We’d forgive you for thinking that roasting coffee is pretty universal and simple. You stick your green beans in the roaster and get them out when they’re brown, right?
Well, in a sense, yes, but of course there’s more to it than that. There are multiple factors to take into account when roasting those little green beans.
At Voyager, we have two Genio roasters, the first of their kind in the UK. We heat a rotating drum with the beans inside, a little like a washing machine drum. The Genio roasters are equipped with a Thermal Management System, which is a fancy name for the twiddly knobs that apply the heat to the drum, as well as the airflow flowing over the beans from an external fan.

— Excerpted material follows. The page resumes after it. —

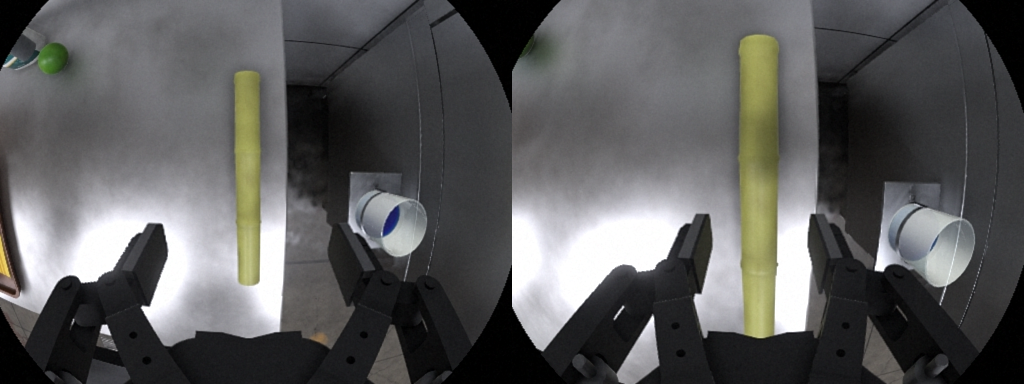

Then there are the beans, no two types of coffee bean are the same! A naturally processed, Heirloom variety from Ethiopia will need a completely different set of circumstances, or what we call a ‘roast profile’, to a washed processed, Caturra from Colombia.
A green coffee bean – believe it or not – doesn’t smell or taste anything like coffee until it’s roasted. It’s down to the skills of our roasters to coax the hidden flavours from their waxy green shells.
A tweak of the heat here and a turn of the airflow there, trialled and tasted (the best bit 😉) over a few roasts and bingo! We’ve hit the jackpot, and we save the perfect set of controls as our ‘roast profile’.
We then use this as a guide for our future roasts, enabling us to recreate the best tasting coffee for our customers again and again.